Background information
- Born: Leonard Warren Borisoff June 12, 1942 Philadelphia, Pennsylvania, U.S.
- Died: November 5, 2020 (aged 78) Philadelphia, Pennsylvania, U.S.
- Genres: Blue-eyed soul
- Occupations: Musician; songwriter; record producer;
- Instrument: Vocals
- Years active: 1958–2020
- Labels: Cameo-Parkway; Brunswick; RCA; Decca;

= Len Barry =

American musical artist (1942–2020)

Leonard Warren Borisoff (June 12, 1942 – November 5, 2020), known professionally by the stage name Len Barry, was an American singer, songwriter, lyricist, record producer, author, and poet.

==Life and career==
Born on June 12, 1942, and raised in Philadelphia, Barry had little thought of a show business career while still in school. Instead, he aspired to become a professional basketball player upon his graduation.

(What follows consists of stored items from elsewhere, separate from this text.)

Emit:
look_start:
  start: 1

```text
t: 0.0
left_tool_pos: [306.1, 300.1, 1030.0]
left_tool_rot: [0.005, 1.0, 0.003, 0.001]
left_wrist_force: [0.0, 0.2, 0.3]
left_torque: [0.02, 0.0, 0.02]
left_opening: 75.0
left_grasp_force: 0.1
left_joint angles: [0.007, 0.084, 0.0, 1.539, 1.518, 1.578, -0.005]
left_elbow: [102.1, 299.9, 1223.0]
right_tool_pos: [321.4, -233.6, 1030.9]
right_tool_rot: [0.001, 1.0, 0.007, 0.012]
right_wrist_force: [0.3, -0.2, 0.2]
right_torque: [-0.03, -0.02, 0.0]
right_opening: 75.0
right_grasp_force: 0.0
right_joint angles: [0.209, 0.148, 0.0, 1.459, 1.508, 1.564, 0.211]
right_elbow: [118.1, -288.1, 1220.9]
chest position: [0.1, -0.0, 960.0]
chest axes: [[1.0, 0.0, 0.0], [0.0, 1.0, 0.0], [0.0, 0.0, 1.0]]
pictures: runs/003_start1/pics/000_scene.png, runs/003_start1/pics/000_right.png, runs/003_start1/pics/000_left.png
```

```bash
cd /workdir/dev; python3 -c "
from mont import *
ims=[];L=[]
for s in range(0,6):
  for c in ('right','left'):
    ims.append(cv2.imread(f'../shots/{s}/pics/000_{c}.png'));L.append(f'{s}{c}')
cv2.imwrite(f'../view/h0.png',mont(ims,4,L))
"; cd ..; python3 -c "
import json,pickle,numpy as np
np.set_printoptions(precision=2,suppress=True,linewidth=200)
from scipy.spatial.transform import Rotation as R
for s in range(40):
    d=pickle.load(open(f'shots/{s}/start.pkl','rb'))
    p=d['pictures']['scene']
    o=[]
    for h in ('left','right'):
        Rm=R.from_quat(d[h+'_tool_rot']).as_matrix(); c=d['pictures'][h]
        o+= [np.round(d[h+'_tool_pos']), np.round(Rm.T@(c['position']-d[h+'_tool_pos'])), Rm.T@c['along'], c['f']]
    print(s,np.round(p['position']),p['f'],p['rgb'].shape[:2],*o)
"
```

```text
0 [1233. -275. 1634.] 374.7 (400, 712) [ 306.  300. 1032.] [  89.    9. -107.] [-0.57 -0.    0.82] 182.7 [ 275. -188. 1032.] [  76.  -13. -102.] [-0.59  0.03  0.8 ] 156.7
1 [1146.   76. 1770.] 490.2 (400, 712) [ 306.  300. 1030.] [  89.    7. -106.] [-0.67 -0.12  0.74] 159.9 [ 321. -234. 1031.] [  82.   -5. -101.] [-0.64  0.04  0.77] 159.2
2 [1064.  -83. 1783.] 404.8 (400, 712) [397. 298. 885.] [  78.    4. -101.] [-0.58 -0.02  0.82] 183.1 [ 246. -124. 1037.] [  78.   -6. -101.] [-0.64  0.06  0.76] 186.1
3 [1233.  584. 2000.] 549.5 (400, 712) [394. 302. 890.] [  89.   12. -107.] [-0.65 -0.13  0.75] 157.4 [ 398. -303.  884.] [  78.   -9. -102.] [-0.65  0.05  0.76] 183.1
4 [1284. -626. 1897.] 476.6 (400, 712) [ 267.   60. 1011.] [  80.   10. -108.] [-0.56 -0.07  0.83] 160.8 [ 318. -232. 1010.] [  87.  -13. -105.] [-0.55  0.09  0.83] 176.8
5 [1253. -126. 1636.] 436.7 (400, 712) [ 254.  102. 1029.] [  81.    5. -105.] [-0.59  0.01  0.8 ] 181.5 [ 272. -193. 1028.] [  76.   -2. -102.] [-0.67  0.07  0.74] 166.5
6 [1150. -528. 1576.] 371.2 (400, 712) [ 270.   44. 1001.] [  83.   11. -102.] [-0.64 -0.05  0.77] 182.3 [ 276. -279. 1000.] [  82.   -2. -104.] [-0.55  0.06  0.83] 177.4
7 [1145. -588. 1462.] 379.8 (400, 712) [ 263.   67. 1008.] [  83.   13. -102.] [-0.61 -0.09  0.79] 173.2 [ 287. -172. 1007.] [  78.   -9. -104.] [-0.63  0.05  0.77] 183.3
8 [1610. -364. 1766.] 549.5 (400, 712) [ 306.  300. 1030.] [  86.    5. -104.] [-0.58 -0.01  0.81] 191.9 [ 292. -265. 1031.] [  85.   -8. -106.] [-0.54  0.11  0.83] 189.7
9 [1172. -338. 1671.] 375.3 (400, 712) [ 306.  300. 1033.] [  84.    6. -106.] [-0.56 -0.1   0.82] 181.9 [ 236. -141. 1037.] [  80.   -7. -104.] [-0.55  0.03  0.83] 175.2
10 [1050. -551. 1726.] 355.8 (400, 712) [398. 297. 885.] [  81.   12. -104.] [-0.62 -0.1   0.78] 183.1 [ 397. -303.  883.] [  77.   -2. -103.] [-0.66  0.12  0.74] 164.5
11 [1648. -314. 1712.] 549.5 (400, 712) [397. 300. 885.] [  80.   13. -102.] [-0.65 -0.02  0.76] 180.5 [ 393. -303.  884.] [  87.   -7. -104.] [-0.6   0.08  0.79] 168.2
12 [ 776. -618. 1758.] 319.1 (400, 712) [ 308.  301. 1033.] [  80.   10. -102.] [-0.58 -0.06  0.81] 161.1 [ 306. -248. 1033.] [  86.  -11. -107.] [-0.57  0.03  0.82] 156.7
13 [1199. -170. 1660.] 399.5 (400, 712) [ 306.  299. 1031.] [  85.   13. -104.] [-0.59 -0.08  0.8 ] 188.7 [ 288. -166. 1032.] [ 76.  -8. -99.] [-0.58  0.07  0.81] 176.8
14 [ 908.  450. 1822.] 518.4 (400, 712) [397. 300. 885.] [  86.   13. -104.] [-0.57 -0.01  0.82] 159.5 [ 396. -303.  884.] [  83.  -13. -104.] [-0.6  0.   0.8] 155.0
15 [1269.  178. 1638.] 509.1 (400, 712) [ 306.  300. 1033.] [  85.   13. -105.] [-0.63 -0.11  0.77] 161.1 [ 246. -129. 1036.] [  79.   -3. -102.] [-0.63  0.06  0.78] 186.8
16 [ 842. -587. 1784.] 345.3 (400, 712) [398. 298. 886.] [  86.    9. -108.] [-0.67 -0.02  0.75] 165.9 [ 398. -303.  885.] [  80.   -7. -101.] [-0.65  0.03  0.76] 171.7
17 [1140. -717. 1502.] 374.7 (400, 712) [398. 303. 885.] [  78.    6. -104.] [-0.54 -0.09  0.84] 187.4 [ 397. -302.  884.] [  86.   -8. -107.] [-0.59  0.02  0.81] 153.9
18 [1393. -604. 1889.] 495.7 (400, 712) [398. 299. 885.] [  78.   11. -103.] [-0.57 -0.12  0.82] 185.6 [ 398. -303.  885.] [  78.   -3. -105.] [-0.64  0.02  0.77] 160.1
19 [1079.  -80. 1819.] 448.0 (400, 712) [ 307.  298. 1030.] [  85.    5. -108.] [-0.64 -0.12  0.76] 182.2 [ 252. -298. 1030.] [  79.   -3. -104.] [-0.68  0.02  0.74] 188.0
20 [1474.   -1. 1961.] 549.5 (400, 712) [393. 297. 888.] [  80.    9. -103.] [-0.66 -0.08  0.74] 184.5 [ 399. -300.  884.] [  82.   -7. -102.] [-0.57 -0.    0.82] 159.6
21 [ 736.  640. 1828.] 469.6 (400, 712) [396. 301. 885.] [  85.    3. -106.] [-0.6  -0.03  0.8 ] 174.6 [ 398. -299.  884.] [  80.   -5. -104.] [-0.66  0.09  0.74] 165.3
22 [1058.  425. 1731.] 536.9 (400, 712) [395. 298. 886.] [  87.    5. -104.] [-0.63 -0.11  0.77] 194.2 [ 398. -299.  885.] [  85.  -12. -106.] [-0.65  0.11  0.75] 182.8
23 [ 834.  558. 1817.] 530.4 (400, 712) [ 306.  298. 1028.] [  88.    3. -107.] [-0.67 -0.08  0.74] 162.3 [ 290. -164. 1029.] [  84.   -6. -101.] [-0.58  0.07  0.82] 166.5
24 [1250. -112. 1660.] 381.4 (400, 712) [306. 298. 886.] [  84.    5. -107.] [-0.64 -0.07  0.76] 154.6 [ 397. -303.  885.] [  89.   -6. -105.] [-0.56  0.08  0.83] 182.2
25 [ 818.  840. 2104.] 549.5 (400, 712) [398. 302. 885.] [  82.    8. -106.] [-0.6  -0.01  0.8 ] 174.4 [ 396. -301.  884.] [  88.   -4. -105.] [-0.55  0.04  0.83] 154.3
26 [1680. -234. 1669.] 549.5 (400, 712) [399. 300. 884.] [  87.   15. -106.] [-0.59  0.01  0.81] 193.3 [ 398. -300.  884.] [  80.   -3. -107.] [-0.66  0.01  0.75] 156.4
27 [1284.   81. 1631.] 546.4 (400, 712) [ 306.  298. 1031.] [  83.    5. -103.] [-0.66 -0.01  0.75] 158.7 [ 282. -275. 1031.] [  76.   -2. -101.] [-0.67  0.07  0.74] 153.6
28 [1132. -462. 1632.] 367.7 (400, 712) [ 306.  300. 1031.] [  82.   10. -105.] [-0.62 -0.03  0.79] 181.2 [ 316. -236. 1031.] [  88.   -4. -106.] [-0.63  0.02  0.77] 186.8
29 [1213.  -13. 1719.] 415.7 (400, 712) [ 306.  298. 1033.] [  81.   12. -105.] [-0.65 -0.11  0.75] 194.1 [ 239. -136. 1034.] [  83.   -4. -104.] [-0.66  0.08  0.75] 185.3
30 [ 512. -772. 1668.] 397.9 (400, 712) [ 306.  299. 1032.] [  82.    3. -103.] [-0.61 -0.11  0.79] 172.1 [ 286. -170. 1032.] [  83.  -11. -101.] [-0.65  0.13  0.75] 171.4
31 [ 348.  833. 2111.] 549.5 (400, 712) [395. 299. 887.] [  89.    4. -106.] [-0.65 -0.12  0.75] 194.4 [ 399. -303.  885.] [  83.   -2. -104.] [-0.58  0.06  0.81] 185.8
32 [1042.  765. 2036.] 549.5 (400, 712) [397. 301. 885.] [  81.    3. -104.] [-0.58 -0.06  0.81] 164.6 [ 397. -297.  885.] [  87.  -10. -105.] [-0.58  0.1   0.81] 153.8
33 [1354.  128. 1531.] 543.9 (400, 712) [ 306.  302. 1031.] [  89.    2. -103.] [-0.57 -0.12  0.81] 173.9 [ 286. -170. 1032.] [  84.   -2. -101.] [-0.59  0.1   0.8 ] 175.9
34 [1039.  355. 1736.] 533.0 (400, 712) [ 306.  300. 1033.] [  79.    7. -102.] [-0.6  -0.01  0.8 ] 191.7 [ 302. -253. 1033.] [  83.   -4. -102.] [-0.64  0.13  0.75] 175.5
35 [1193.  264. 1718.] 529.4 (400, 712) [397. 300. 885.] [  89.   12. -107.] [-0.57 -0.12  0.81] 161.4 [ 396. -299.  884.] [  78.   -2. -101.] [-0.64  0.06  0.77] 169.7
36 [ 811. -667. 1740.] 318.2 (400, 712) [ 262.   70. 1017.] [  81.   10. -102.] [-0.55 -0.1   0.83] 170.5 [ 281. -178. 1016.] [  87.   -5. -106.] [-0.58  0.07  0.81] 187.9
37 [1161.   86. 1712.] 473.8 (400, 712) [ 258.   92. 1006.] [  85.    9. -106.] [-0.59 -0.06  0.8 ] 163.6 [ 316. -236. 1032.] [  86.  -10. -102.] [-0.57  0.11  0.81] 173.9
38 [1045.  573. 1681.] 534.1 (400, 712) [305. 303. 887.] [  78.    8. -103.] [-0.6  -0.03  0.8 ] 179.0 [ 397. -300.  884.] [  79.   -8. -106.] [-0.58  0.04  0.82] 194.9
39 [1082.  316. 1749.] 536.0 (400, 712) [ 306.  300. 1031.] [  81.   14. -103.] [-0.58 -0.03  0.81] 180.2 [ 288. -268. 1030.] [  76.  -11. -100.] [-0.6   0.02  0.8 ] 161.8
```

It was not until he entered military service and had occasion to sing with the US Coast Guard band at Cape May, New Jersey, and was so encouraged by the response of his military audiences, that he decided to make music a career.

Upon his discharge from military service, Barry returned home to Philadelphia and formed the Dovells. Barry was the lead singer, appearing on all of the group's best-selling records, such as "Bristol Stomp", "Hully Gully Baby", and "You Can't Sit Down", among others. "Bristol Stomp" sold over one million copies and was awarded a RIAA gold disc. As a Dovell, he also toured with James Brown. Barry also made film appearances with the Dovells in films such as Don't Knock the Twist and toured the UK with the Motown Revue. Barry also had guest appearances on US television on Bandstand and later American Bandstand, Shindig, and Hullabaloo. Soon after leaving the group, Barry recorded his first solo single, "Lip Sync".

As someone who sang rhythm and blues, he recorded hits in 1965 and 1966 for Decca Records in the US and released by Brunswick Records: "1-2-3", "Like a Baby", and "I Struck It Rich", a song he wrote with Leon Huff of the Philadelphia International Records producers, Gamble and Huff.

His first two hits also made the Top Ten of the UK Singles Chart. "1-2-3" reached number three. Those songs also peaked at number 2 and 27 on the US Billboard Hot 100 chart respectively. "1-2-3" sold over four million copies, and gave Barry his second RIAA gold disc and a Grammy Award nomination for Contemporary Rock & Roll Male Vocal Performance. Both "1-2-3" and "Like a Baby" were composed by Barry, John Madara, and David White.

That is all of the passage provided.